Alice Howland was, according to her own approximation, in the best physical condition of her life when she was diagnosed with Alzheimer’s. She regularly takes long runs, eats healthy foods, never drinks to excess, and doesn’t smoke. She feels “young, strong, and healthy,” even at 50. Alice has enjoyed good health, so her Alzheimer’s diagnosis takes her completely by surprise and leaves her wondering how much of her future will be worth living for as the disease takes away her memories, coordination, and, ultimately, her ability to control her own body. Despite her predictions, Alice’s quality of life is not ruined by her disease—she experiences happiness even after she forgets the names and faces of her children, her husband, her career, and even her self-awareness.
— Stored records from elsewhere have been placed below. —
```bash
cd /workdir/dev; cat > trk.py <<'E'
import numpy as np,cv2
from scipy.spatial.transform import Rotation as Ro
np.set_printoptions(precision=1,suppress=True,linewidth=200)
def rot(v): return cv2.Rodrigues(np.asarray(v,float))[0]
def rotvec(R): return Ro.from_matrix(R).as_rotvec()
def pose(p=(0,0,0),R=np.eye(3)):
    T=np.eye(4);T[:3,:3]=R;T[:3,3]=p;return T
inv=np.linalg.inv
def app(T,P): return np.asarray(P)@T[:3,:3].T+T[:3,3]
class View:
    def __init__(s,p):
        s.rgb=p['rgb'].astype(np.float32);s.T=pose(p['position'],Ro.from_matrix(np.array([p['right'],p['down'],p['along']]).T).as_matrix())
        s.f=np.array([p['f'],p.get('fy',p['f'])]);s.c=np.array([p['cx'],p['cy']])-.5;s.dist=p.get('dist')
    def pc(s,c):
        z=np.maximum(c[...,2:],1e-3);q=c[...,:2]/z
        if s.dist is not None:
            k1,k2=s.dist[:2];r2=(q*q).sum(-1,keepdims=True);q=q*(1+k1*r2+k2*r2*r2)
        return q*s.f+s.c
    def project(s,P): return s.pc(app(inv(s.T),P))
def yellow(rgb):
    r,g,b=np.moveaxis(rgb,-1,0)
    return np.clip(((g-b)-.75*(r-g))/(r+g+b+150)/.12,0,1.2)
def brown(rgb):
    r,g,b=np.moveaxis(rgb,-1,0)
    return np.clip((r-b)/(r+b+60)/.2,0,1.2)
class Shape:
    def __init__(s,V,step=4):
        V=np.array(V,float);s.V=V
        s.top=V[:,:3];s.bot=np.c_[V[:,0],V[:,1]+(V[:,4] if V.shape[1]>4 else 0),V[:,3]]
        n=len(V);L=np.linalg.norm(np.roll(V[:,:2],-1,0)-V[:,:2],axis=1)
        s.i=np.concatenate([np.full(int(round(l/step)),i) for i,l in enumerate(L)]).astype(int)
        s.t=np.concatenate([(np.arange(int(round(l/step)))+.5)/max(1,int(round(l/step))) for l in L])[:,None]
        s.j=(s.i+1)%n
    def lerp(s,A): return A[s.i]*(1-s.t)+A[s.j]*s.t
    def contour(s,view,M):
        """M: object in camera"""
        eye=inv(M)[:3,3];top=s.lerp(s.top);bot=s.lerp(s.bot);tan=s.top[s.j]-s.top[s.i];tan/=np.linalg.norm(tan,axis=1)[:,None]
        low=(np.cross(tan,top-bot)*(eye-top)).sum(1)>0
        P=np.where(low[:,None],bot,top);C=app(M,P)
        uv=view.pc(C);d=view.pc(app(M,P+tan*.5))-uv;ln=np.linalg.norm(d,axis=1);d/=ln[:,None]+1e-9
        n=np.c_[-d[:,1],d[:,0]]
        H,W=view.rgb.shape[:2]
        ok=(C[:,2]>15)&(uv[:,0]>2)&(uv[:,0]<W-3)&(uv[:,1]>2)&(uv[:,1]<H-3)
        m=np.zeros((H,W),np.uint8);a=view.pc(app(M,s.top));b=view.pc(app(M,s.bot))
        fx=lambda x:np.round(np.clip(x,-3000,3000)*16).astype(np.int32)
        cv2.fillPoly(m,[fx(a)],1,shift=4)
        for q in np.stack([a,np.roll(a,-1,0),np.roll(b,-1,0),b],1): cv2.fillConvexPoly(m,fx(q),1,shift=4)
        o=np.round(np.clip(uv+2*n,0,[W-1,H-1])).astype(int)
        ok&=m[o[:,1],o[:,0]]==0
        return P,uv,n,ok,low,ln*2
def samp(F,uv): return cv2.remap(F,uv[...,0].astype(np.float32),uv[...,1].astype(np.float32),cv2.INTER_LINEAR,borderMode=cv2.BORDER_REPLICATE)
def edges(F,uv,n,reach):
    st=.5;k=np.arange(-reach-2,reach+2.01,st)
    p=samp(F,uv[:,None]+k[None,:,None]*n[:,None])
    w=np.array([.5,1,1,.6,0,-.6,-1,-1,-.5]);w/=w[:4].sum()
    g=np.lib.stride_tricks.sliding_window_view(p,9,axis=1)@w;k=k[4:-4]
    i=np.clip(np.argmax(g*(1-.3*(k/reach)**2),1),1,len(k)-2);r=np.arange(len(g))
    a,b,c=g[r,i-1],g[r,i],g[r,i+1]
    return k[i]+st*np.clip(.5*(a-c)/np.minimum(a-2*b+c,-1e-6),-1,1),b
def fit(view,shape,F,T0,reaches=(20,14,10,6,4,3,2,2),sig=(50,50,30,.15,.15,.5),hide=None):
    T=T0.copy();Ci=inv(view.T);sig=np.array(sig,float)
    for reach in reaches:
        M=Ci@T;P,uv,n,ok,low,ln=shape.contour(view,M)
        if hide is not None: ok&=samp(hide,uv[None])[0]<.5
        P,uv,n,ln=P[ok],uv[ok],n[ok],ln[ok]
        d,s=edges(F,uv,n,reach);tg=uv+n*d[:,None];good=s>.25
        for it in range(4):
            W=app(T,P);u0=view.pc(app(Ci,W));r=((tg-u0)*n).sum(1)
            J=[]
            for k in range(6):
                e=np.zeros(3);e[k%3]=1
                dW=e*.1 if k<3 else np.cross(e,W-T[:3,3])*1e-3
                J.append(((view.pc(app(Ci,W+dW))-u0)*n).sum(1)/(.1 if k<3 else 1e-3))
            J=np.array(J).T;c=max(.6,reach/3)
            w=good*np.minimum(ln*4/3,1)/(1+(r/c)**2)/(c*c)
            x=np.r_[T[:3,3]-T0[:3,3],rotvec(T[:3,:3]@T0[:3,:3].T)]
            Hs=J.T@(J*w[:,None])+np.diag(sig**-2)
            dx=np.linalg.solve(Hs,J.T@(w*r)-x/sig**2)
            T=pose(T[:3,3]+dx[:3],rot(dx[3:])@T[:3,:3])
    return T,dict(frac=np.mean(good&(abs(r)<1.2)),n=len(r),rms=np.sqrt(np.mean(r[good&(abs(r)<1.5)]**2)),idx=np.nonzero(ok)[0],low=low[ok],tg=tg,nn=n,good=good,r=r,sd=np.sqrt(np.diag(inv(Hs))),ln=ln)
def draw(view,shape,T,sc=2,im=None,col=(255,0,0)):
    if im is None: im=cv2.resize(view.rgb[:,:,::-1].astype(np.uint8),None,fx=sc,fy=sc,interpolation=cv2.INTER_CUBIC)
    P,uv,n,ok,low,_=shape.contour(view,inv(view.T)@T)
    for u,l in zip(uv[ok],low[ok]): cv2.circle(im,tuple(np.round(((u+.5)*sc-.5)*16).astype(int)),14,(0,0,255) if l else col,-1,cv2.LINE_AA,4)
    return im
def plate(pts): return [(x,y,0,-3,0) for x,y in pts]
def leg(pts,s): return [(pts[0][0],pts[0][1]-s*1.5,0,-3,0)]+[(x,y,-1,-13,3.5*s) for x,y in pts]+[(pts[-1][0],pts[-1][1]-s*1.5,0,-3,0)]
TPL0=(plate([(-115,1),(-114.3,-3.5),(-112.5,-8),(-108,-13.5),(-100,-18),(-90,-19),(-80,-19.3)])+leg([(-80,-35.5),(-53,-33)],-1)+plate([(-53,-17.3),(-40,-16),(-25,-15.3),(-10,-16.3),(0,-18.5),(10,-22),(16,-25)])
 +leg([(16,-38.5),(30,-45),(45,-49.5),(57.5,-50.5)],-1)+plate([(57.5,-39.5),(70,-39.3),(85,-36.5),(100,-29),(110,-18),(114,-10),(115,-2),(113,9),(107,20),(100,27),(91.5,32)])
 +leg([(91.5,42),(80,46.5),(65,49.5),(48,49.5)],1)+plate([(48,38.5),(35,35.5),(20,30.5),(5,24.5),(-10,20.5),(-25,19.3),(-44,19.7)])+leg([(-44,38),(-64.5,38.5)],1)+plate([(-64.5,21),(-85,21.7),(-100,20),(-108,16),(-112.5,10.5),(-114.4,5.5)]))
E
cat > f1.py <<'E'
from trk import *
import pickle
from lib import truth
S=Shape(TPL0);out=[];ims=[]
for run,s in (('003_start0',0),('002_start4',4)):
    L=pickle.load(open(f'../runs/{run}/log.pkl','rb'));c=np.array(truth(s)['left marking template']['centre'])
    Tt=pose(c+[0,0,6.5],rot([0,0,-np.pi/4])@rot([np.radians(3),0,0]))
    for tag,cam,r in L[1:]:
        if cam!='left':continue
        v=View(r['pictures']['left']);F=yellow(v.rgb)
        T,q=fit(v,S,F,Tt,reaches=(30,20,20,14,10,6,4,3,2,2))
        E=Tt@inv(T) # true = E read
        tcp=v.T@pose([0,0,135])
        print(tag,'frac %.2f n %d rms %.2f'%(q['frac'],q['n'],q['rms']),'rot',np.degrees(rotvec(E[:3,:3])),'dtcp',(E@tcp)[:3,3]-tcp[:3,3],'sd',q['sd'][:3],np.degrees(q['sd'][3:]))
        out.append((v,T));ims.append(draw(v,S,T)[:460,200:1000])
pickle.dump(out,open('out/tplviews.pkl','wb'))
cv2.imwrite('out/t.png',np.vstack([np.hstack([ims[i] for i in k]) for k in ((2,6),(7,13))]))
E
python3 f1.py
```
In Still Alice, Lisa Genova challenges readers’ beliefs about living with Alzheimer’s, and shows that there is still happiness and fulfillment to be had even the disease’s advanced stages.
Alice is young, healthy, and looking forward to maintaining a high quality of life for many years to come, which makes her Alzheimer’s diagnosis even more surprising and tragic. Alice loves taking runs and the exhilarating feeling she gets at the end of her typical route. In fact, she imagined running strong well into her sixties,” which emphasizes how confident she was that she had many good, healthy years in front of her before finding out about her Alzheimer’s. Intellectually, Alice carries her “memory burdens” with ease, enjoying her knack for remembering the details of certain psychological and linguistic studies off the top of her head faster than her Harvard colleagues. This further emphasizes Alice’s potential for a long, productive, and fulfilling life—especially as regards her career—and deepens the sense of unfairness of her diagnosis. Furthermore, her “whole body looked strong and beautiful” at 50. This provides a striking contrast to her rapidly deteriorating mind and memory.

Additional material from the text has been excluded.